The current evaluation of collateral circulation is still mainly limited to larger vessels, or the presence of large communicating arteries. When the vessel is acutely occluded, the collateral circulation is generally not yet sufficient for immediate and complete compensation. However, it is not clear whether the collateral circulation is originally capable of this, or whether there is a process of vasodilatation, whether there are still some new small vessels generated, how long this process takes, how much potential for different individuals to generate this collateral circulation, whether the CVR is variable after cerebral stenosis, and how long this change takes. etc. These deserve further study.
3. Detection and study of metabolic reserve power of the brain
When the CVR is damaged, the metabolic reserve comes into play to ensure the demand for oxygen and glucose and other nutrients in the brain tissue.
The evaluation of oxygen metabolism is mainly performed by PET on oxygen metabolism status, and there are few studies in this area in China.
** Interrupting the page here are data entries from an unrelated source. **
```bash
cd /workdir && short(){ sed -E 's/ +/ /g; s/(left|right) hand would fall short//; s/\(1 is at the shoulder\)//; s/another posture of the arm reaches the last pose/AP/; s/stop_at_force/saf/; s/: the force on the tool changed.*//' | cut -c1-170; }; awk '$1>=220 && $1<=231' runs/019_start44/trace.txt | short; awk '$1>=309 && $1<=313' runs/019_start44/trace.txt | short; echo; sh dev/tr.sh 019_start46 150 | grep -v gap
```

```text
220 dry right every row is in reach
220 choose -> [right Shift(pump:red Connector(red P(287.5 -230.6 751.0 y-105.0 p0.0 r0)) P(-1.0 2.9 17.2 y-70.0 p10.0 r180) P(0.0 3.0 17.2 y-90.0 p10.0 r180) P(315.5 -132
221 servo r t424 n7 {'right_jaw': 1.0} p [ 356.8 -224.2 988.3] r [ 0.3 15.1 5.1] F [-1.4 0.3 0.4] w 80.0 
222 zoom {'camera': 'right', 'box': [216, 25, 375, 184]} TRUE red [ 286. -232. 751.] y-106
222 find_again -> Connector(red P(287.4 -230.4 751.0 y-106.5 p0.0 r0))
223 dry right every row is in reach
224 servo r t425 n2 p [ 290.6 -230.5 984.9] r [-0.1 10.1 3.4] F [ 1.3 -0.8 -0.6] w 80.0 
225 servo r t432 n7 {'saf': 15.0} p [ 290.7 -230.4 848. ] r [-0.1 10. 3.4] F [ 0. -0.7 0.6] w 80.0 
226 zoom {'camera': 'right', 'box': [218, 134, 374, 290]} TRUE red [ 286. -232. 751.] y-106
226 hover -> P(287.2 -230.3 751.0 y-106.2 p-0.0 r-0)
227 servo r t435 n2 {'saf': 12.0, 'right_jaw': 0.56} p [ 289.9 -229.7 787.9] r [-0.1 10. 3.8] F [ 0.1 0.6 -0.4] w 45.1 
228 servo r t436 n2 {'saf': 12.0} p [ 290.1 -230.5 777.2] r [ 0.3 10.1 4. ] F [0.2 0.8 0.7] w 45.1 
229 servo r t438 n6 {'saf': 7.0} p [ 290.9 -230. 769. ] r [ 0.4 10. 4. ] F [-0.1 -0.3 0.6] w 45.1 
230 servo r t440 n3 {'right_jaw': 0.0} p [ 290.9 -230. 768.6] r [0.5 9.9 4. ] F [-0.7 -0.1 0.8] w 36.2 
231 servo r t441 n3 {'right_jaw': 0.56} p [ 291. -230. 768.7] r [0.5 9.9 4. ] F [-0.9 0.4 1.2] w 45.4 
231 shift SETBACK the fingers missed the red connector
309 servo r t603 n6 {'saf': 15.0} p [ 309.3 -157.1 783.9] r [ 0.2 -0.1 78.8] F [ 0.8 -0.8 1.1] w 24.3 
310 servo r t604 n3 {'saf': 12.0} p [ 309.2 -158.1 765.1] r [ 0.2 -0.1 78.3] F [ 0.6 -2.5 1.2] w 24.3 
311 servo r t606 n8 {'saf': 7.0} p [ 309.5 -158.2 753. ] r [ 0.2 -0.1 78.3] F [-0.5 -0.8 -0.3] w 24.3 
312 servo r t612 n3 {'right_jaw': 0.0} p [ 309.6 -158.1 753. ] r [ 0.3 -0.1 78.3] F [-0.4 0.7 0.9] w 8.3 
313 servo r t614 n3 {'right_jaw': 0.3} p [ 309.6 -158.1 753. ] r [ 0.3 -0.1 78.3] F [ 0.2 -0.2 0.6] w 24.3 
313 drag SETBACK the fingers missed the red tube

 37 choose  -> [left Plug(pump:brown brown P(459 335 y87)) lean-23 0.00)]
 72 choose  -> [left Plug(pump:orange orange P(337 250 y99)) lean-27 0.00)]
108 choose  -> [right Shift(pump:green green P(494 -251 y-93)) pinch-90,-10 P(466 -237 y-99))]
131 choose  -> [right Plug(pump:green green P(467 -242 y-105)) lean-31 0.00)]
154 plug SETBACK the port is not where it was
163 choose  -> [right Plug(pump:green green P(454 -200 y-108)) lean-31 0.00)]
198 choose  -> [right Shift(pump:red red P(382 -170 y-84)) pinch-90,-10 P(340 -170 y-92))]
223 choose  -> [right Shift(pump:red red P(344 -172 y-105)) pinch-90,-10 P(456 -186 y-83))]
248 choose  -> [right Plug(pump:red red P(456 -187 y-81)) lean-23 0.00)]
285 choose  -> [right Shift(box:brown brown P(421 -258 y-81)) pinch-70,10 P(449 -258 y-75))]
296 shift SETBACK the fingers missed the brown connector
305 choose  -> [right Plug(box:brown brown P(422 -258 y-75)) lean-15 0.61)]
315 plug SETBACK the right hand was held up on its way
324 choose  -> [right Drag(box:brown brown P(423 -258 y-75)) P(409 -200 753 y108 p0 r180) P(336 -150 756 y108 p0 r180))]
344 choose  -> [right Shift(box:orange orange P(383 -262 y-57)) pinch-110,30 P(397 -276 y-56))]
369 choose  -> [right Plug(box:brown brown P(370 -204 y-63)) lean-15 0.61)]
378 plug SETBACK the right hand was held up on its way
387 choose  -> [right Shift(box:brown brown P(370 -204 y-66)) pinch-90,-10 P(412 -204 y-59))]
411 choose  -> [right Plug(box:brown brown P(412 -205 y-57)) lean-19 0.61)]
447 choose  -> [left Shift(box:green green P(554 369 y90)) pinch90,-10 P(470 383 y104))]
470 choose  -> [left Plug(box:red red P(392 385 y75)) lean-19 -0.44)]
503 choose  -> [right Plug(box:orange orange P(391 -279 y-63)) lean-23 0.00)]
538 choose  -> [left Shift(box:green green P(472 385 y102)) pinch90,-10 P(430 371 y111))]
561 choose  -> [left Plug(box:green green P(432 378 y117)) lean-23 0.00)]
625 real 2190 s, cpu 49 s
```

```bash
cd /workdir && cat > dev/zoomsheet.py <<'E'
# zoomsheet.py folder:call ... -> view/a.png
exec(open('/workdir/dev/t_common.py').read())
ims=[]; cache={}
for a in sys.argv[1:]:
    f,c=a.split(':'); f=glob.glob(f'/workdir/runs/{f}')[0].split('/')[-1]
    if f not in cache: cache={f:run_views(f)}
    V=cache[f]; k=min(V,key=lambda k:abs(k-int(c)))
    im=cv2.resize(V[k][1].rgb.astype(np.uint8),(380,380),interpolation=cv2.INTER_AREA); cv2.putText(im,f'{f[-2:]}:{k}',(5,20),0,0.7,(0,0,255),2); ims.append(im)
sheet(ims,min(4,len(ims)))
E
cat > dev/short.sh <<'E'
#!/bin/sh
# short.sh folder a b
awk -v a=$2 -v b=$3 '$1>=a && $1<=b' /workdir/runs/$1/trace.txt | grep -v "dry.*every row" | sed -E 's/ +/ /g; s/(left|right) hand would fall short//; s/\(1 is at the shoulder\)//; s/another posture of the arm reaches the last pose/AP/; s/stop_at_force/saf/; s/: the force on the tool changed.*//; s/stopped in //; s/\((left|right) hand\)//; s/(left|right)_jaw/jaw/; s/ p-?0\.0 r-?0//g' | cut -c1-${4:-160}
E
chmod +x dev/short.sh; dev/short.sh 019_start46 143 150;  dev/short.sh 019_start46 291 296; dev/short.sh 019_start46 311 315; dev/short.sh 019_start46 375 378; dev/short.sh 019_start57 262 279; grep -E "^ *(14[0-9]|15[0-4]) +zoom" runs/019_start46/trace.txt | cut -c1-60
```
Studies have shown that when CBV increases with normal OEF in cerebral artery stenosis, it indicates that compensatory vascular dilation can still maintain oxygen supply to brain tissue without ischemic symptoms, and when cerebral blood flow decreases further OEF starts to increase, and in order to maintain normal metabolism and nerve cell function, OEF can increase from 30% to 80% in the basal state [13].Kenichiro Y through acetazolamide excitation trial investigated the correlation between metabolic reserve and vascular reserve after cerebral artery occlusion using PET assay and concluded that a significant increase in OEF, an indicator of metabolic reserve, begins at CBV/CBF ≥ 0.11 min in the cerebral hemisphere [14]. It has also been shown that a mild decrease in cerebral perfusion pressure can lead to an increase in OEF, that there is a negative linear relationship between cerebrovascular reserve capacity and OEF, that when OEF is elevated, cerebrovascular reserve capacity decreases, and that when OEF is normal at baseline, if OEF decreases after cerebral vasodilation predicts impaired hemodynamics in the cerebral hemispheres [15, 16]. In addition, blood oxygenation level dependent funtional MRI (BOLD-fMRI) is also used to detect the state of oxygen metabolism in brain tissue, based on the principle that mismatch between the degree of local oxygen consumption and blood flow alteration in brain tissue during neuronal activity causes changes in local magnetic properties [17].
Magnetic resonance spectroscopy (MR spectroscopy, MRS) is currently the only noninvasive analytical method that can study metabolic and biochemical alterations in brain tissue at the molecular level and can quantify the concentrations of molecules such as N-acetylaspartate, choline, creatine, and lactate in brain tissue [18], but the results of studies on the relationship between these indicators and CVD are still highly variable.
The detection of cerebral metabolic reserve capacity is still in the research stage, and some issues need further study, such as: whether impaired cerebral blood flow reserve capacity raises the evidence of stroke risk when OEF is normal; there is no specific index evaluation to evaluate impaired cerebral metabolic reserve.
Strengthening the study of CVR can provide a more in-depth understanding of ischemic cerebrovascular disease, but due to the different means of examination and the different stages of CVR, each evaluation parameter has its own advantages and disadvantages, and further research is needed to find easy and effective detection methods and criteria to apply in clinical practice.